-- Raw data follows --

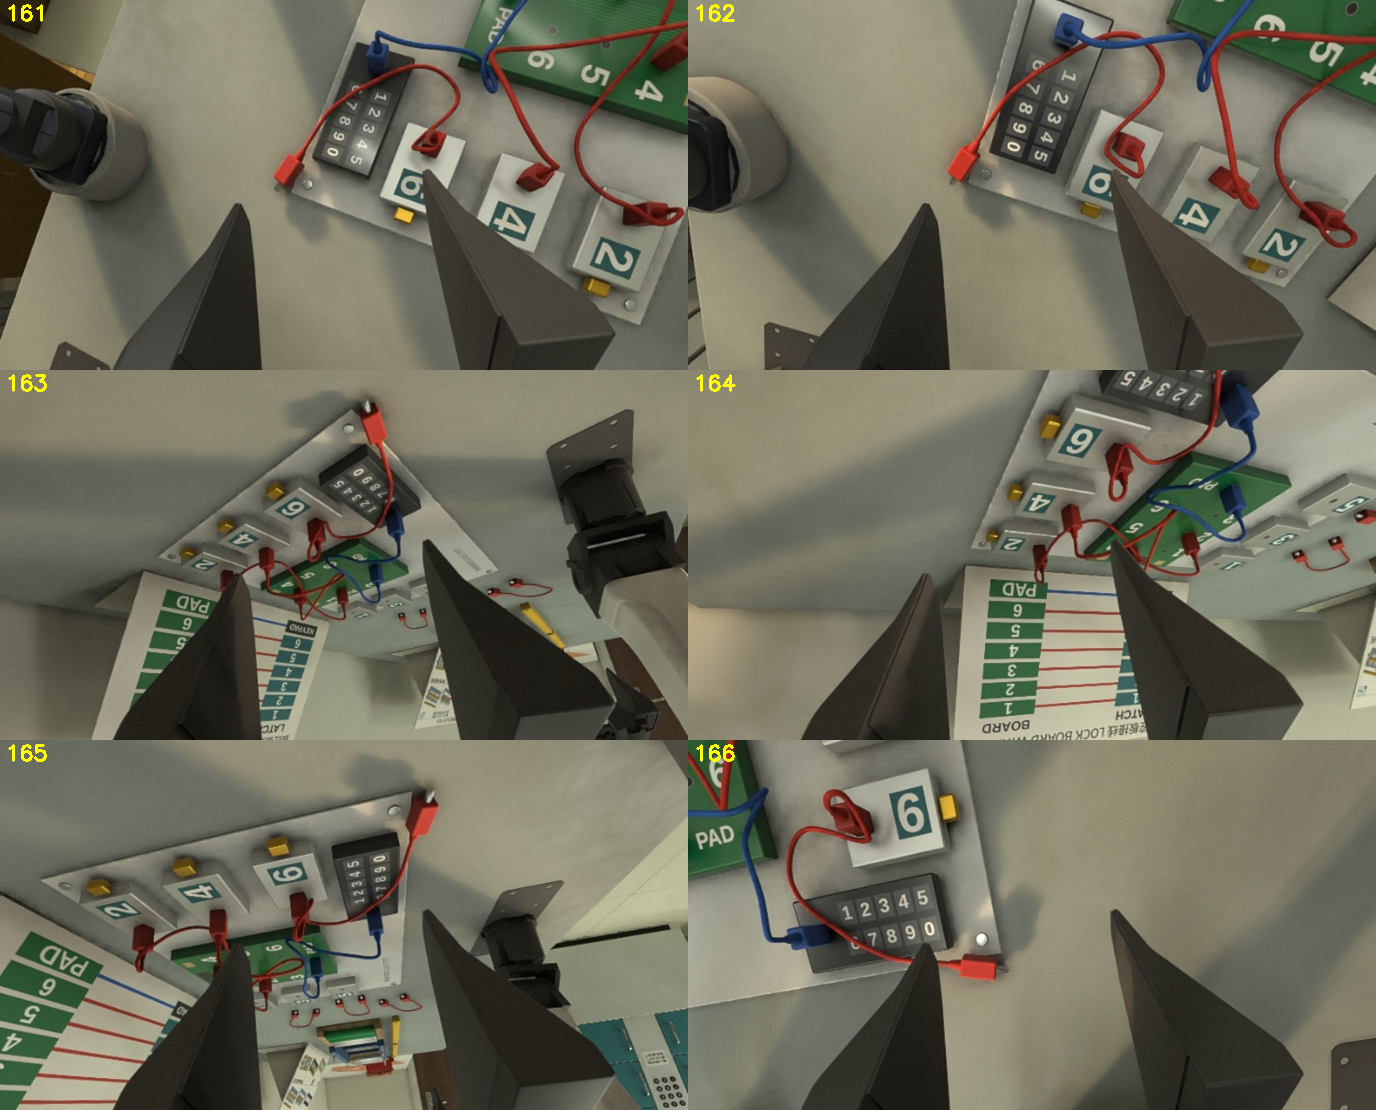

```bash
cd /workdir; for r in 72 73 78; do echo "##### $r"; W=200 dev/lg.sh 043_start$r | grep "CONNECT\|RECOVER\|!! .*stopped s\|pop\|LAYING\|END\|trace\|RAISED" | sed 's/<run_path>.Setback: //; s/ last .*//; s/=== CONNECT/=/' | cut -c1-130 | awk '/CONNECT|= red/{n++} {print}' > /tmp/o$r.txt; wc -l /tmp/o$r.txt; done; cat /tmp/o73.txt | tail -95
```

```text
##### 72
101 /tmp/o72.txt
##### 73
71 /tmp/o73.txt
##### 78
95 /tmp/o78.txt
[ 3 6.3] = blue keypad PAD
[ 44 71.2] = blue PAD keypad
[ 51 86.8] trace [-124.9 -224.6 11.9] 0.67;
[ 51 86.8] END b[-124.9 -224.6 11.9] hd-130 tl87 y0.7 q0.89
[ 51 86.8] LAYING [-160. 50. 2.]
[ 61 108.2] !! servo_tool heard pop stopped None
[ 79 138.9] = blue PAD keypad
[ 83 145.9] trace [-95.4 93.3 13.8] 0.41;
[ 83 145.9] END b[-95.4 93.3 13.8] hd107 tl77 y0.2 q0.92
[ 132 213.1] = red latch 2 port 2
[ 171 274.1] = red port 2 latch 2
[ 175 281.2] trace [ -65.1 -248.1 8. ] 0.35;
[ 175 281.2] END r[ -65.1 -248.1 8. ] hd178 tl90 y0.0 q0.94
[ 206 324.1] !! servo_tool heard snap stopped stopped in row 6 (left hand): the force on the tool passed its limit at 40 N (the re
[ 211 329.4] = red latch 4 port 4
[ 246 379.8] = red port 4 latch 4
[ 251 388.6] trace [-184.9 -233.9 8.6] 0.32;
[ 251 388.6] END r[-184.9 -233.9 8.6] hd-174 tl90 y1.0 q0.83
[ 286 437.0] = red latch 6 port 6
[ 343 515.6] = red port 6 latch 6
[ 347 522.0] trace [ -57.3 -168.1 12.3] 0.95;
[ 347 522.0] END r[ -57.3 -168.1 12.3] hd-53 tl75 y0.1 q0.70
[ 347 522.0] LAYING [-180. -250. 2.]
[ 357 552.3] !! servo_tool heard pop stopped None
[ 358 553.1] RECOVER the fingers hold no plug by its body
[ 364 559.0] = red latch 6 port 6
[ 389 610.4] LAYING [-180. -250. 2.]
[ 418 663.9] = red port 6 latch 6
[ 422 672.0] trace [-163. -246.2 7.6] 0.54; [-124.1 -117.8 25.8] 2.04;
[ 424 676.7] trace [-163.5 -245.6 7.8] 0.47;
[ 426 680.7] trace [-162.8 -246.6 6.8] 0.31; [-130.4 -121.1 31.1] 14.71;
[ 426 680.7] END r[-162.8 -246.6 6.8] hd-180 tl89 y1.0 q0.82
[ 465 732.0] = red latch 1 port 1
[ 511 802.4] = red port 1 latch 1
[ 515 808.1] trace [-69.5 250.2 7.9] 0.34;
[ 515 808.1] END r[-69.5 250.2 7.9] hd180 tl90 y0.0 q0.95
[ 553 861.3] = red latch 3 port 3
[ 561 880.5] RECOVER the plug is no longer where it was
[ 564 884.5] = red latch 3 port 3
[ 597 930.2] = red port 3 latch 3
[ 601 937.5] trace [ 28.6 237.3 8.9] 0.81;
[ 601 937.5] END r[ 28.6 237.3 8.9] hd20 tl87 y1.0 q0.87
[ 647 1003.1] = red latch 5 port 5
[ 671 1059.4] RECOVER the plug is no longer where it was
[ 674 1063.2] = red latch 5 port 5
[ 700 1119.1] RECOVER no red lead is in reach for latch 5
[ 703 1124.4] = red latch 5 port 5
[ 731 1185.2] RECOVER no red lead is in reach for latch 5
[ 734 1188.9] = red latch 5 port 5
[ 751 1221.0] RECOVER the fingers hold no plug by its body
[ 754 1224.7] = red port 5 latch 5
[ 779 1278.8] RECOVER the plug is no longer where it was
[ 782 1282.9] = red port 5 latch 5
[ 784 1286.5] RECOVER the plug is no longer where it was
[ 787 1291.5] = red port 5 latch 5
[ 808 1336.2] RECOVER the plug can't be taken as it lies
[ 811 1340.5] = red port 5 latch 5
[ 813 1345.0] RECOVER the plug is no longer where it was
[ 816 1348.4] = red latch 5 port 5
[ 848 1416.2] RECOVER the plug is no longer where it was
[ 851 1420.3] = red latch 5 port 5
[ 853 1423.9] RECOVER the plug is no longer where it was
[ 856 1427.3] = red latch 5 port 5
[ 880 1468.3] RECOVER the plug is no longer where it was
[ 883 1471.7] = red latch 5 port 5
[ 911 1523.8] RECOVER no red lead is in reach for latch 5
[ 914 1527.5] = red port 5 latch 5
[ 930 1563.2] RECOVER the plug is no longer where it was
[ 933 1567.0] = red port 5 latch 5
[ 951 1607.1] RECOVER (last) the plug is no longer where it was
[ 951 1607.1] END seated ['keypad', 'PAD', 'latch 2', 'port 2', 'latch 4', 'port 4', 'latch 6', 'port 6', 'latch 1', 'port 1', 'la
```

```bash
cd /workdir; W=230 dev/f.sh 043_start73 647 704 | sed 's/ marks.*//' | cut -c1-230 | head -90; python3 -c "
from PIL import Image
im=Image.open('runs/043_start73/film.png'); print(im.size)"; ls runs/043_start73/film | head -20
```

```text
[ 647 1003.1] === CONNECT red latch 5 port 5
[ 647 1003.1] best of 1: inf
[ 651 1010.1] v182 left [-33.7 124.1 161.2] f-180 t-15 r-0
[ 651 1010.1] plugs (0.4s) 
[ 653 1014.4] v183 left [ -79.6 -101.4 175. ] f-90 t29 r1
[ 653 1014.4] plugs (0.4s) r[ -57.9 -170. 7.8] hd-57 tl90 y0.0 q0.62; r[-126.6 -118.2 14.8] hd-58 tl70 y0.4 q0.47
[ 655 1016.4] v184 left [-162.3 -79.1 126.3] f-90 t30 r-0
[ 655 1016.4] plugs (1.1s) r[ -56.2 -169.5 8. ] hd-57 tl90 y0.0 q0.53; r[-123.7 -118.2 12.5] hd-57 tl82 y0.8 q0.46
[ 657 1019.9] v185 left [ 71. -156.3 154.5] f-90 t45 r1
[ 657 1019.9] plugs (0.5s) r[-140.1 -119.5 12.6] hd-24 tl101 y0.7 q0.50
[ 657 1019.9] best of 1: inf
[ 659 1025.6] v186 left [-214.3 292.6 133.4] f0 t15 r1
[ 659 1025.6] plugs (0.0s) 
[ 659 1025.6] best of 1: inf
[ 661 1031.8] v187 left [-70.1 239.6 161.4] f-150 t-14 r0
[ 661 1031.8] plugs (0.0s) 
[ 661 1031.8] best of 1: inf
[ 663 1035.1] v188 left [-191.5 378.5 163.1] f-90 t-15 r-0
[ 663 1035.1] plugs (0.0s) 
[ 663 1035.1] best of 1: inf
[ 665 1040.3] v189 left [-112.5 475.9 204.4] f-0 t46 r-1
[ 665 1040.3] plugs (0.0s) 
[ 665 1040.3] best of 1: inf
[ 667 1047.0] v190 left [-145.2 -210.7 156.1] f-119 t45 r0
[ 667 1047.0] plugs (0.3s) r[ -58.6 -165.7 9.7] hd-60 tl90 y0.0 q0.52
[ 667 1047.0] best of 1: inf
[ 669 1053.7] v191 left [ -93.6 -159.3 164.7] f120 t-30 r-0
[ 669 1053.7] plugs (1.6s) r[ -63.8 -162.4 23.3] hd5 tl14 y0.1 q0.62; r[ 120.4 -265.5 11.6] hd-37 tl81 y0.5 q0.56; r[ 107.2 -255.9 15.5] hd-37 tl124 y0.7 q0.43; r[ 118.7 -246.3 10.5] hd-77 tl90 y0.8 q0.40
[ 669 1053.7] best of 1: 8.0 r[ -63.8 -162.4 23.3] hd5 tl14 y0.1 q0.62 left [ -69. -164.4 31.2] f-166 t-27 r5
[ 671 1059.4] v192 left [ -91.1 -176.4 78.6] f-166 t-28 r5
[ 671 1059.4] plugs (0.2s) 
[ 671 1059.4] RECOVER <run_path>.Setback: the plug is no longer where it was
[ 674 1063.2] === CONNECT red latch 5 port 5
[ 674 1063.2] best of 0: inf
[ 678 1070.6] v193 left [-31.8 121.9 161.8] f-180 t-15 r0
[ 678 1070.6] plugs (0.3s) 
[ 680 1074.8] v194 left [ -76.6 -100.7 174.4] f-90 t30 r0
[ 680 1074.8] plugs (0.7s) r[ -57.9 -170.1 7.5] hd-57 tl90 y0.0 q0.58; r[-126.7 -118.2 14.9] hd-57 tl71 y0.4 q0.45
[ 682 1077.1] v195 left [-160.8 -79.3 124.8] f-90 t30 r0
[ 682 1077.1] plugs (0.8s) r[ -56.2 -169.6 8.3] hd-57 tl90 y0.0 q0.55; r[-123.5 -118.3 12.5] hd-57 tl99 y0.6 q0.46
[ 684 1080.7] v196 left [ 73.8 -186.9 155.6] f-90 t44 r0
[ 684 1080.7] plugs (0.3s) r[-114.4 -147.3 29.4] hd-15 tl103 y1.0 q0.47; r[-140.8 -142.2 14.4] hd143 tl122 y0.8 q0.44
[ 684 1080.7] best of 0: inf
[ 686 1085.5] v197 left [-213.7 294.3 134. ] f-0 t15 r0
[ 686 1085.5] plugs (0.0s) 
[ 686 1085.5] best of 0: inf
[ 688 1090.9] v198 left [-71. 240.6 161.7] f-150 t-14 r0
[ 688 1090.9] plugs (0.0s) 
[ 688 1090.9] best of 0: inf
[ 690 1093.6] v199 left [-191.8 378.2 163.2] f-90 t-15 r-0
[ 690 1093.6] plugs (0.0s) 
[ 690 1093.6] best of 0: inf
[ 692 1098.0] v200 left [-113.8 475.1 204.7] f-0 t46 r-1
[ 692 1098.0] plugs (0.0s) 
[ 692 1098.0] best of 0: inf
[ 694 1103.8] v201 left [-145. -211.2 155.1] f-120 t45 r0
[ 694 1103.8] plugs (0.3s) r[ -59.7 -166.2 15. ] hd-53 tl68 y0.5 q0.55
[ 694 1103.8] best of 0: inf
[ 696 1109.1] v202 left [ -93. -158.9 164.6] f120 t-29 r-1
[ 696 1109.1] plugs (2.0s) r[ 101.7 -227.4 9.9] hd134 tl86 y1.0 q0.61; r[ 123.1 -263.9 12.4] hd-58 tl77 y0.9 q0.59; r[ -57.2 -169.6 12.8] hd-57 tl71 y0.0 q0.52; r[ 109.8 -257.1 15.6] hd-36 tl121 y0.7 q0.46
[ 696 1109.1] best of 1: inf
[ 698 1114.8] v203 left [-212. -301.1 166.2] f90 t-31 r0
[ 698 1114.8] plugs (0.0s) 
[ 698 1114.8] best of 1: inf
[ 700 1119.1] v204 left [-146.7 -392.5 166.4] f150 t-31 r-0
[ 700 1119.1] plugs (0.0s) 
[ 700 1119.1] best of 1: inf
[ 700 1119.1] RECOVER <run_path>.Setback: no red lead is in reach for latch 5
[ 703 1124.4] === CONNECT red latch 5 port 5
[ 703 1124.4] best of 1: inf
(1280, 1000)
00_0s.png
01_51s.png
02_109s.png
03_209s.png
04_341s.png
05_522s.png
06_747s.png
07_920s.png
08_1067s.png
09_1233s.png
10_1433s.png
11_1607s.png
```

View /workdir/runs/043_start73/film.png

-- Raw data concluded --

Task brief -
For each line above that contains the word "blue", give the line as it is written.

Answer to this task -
[ 3 6.3] = blue keypad PAD
[ 44 71.2] = blue PAD keypad
[ 79 138.9] = blue PAD keypad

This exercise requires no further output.